A Washington Post article claims that he backed Republican candidates James Baker (who ran unsuccessfully for Texas attorney general in 1978) and John Tower (who became the first Republican to win a Senate seat since Reconstruction in 1961). He was also a staunch supporter of George W. Bush, donating $1000 to Bush’s first presidential campaign and $2000 to his reelection.
Whittington has been appointed to several Texas boards and commissions by Republican governors. Both the Texas Department of Criminal Justice and the Texas Department of Corrections have him on their boards. He advocated for a program to improve conditions for Texans with developmental disabilities who are currently in prison.
Younger Bush, who was governor at the time, appointed Whittington to lead the Texas Funeral Service Commission following a number of leadership changes. Whittington was involved in the settlement of a lawsuit brought by a state regulator who claimed she had been fired for probing a corporation led by a Bush supporter.
Leading his first meeting at the commission, he said, “If any agency needs divine guidance, it’s this one.” According to the Austin American-Statesman, Whittington was so set in his ways that he didn’t use a computer or charge his legal clients by the hour.
Real estate investor Whittington fought the city of Austin in court for over a decade after the city attempted to acquire a piece of land he owned.
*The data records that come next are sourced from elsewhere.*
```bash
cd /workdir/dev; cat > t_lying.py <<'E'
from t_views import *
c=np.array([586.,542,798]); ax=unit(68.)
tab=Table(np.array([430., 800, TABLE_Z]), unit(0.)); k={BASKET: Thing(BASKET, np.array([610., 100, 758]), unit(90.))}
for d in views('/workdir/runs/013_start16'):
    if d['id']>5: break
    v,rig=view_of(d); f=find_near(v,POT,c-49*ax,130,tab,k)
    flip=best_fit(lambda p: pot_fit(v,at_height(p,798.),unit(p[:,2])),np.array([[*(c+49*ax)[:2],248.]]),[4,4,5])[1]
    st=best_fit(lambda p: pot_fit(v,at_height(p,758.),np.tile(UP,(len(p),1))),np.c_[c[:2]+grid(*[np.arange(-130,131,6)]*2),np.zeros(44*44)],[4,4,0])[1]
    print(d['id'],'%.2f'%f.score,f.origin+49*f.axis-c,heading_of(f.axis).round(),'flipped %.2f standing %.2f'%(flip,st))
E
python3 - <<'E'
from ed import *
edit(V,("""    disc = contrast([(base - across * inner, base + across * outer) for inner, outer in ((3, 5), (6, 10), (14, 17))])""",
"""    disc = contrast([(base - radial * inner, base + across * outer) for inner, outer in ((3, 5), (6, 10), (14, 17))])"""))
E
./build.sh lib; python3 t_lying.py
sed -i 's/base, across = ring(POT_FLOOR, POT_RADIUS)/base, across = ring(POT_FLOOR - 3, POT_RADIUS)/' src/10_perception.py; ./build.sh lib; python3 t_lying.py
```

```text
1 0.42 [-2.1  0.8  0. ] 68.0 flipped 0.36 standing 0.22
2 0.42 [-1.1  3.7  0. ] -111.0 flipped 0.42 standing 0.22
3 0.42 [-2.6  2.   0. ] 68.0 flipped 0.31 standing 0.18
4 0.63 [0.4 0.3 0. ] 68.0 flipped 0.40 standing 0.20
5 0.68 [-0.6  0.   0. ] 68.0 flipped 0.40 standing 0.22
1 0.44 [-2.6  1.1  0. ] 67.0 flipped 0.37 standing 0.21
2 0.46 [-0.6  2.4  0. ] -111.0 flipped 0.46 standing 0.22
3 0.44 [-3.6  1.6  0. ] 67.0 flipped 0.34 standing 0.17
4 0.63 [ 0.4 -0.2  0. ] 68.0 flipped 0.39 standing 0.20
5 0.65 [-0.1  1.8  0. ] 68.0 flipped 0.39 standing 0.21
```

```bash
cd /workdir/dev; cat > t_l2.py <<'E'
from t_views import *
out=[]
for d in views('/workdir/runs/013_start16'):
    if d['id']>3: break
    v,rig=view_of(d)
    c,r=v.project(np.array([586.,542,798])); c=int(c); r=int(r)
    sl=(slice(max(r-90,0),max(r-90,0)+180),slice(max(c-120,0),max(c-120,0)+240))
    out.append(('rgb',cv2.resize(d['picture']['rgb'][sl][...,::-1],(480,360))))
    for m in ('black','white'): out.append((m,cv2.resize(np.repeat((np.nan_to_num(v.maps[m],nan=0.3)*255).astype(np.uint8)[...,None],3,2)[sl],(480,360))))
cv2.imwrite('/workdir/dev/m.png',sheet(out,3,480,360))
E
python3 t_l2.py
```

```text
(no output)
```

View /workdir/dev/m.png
A district court in Texas determined ownership of the land in 2013, but it mandated that Whittington be compensated $10.5 million.
In 2006, however, Whittington and Cheney went on a disastrous quail hunting expedition to South Texas, which is when he first became widely known. They were staying at Armstrong Ranch, which is owned by yet another politically connected family. When Cheney shot at a bird, he accidentally hit Whittington in the head, neck, and upper torso.
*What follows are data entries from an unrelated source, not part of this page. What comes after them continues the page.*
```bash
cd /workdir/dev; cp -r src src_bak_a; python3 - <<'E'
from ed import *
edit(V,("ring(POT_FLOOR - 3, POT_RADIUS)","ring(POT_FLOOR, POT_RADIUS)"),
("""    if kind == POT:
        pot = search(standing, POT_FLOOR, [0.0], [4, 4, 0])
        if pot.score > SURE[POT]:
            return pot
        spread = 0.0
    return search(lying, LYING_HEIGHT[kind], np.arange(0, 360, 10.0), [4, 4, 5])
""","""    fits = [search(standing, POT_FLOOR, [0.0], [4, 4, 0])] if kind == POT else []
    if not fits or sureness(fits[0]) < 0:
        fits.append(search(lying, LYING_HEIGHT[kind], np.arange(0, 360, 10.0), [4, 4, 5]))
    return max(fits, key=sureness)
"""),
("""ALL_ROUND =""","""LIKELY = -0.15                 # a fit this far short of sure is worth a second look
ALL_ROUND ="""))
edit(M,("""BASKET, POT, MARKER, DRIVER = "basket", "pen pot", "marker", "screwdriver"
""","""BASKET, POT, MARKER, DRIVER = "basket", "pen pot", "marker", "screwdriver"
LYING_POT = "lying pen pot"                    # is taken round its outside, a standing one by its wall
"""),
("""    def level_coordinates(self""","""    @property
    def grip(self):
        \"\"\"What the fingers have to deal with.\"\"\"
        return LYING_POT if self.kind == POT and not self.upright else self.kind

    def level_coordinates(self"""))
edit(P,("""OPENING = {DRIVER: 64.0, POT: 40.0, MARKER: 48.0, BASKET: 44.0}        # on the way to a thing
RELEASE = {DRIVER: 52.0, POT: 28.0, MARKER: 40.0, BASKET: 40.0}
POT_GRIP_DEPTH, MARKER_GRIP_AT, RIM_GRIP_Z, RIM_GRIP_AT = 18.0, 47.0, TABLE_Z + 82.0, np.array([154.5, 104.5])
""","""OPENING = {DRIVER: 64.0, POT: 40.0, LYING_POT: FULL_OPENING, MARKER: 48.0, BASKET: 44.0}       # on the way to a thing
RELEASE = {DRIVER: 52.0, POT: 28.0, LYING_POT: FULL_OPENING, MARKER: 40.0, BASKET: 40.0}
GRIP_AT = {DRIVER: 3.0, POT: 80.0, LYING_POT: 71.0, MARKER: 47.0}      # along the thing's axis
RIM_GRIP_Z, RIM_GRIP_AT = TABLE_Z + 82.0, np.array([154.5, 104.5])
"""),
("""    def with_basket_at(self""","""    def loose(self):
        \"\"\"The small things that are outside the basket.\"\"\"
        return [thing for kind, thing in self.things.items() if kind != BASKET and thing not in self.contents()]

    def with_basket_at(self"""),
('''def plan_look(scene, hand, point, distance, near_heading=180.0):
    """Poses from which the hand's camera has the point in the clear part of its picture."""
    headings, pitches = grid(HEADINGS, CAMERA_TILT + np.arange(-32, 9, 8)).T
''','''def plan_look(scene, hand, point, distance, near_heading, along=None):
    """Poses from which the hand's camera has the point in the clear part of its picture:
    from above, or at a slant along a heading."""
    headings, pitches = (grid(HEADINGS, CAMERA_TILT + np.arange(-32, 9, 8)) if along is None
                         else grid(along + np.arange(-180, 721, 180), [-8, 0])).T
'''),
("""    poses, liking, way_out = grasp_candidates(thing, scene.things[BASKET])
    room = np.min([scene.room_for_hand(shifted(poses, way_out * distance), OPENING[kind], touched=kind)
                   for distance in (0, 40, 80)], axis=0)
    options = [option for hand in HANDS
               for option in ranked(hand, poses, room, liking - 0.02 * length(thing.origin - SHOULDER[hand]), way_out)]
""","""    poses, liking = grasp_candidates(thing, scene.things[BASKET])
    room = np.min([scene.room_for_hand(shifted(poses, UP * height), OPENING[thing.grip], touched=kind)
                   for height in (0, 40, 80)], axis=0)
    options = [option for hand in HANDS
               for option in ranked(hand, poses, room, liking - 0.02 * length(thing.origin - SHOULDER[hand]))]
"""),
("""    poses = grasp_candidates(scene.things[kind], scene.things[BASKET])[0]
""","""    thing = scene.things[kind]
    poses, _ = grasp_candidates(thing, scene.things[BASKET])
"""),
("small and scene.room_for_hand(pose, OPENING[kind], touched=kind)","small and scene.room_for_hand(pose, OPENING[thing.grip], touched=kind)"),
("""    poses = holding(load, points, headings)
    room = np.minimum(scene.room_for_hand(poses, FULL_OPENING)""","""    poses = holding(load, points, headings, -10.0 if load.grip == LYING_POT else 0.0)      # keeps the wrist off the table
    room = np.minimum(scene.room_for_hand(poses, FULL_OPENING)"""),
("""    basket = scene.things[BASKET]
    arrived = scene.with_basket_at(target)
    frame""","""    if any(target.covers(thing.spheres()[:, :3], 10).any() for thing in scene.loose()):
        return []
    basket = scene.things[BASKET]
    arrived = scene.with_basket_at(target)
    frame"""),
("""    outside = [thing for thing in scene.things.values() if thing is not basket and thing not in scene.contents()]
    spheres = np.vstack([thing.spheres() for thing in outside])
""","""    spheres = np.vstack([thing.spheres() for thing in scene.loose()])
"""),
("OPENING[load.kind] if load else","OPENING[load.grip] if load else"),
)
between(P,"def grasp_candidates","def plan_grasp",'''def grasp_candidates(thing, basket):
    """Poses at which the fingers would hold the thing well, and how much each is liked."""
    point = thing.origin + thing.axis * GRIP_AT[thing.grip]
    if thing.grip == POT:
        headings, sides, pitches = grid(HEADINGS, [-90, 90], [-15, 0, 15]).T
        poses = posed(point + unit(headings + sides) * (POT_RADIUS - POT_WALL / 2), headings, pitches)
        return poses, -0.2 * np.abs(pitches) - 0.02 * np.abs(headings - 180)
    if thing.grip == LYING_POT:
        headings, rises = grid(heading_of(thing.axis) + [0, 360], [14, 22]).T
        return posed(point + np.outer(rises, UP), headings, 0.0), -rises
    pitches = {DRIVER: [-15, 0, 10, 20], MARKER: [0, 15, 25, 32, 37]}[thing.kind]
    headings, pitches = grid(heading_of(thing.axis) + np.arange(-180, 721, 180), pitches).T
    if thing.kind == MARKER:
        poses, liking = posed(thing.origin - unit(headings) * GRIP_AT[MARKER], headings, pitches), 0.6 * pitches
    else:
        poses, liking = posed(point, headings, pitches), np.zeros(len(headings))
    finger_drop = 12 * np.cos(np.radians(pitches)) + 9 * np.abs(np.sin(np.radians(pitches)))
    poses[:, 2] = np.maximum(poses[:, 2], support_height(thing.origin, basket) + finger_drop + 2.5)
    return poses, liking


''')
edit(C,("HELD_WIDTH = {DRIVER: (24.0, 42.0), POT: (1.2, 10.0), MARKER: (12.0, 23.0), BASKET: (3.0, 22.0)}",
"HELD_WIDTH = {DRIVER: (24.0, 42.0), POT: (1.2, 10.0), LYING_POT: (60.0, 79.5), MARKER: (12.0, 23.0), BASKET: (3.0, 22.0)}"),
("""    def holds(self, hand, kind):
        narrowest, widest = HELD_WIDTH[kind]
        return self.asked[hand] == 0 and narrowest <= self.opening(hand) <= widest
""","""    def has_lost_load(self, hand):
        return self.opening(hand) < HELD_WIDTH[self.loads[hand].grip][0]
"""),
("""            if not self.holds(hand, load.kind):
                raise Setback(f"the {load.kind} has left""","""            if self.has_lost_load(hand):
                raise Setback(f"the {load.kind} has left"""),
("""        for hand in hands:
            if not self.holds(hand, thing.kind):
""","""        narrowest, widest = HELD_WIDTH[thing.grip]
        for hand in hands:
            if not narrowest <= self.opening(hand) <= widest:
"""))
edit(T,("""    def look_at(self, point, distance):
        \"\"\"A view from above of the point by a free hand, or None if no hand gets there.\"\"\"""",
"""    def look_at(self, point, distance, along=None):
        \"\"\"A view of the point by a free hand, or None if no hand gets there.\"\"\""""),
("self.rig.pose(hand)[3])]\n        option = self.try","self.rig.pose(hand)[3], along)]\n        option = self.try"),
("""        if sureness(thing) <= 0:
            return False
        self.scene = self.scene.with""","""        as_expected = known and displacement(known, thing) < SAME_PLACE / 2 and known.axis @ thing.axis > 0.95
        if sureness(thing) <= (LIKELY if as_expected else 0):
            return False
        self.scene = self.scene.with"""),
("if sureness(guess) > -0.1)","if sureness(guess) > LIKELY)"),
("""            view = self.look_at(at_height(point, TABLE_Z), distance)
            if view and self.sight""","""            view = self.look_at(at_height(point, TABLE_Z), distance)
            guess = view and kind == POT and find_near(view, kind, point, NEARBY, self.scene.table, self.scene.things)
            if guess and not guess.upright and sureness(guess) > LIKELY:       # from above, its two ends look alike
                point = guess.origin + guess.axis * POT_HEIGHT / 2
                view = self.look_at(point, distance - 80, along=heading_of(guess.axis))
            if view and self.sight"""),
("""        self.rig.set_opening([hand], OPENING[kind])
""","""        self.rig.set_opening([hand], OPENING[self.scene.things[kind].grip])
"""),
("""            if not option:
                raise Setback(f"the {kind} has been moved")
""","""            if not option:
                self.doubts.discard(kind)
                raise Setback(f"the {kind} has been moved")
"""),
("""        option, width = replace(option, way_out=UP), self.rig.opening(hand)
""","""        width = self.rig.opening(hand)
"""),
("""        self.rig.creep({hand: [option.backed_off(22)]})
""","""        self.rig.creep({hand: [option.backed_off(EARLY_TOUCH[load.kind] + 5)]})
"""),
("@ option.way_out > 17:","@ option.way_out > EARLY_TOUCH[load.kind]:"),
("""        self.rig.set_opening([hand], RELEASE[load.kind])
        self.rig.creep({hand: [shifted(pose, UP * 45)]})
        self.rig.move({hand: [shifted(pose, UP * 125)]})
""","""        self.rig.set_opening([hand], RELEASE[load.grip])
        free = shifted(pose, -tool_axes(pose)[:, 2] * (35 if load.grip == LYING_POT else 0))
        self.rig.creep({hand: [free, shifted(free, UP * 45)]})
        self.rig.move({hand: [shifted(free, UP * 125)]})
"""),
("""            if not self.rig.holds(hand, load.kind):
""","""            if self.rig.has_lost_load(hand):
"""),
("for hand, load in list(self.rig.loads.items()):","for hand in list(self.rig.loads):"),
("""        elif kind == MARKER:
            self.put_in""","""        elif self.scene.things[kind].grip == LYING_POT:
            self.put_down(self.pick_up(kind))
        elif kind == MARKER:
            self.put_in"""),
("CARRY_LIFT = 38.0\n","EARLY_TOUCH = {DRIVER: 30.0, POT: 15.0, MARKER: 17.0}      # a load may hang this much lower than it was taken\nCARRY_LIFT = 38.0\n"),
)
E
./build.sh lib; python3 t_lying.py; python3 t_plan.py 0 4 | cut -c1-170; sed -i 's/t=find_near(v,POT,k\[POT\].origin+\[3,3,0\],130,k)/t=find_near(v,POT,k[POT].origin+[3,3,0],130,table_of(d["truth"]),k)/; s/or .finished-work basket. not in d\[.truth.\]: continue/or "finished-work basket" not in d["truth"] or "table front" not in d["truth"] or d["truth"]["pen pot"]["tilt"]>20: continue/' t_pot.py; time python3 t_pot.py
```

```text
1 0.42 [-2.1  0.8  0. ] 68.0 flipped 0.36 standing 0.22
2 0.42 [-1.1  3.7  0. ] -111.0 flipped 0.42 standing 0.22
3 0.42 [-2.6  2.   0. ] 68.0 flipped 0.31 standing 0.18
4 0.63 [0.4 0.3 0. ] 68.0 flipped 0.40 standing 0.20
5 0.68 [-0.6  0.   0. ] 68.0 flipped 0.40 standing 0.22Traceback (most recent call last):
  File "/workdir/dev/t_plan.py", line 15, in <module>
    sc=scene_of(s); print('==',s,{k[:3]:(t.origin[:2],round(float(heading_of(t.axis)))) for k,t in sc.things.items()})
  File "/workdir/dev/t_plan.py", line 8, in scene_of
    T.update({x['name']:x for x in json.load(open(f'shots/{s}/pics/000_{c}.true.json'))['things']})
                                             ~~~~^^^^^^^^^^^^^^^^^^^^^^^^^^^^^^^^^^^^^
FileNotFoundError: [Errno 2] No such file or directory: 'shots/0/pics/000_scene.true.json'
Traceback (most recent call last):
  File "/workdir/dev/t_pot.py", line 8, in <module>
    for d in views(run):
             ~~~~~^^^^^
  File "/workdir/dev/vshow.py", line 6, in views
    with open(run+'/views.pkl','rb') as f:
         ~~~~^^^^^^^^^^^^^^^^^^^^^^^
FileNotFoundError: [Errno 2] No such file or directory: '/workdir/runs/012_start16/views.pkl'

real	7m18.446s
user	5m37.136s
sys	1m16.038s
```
Whittington told the Austin American-Statesman years later:
“Quail hunting is a fast-moving procedure”
“The birds fly and you swing on them and shoot the best you can. I had been hunting for 50 years before this accident. I wasn’t exactly an inexperienced hunter, and I’d never seen an accident.”
“And I can see how it can happen when the sun is setting and a person is swinging the gun and not seeing who he is swinging toward”
“It was just an accident. … Cheney was swinging to his left and when he did he swung over into where I was hunting.”
The Corpus Christi Caller-Times reported the incident a few hours after Whittington was taken to the hospital. He was in the intensive care unit for a full week.
The news quickly spread around the globe. While it is well-known that Cheney didn’t apologize for the tragedy immediately after it happened, Whittington did express regret for what Cheney and his family had to go through in the wake of the incident.
Even while he later admitted that he and the vice president weren’t particularly close, he asserted that they maintained a polite relationship nonetheless. After Cheney had dinner with Whittington’s family in 2018, the Statesman reported that Whittington said, “They all enjoyed meeting him and found him to be very likable and so on.”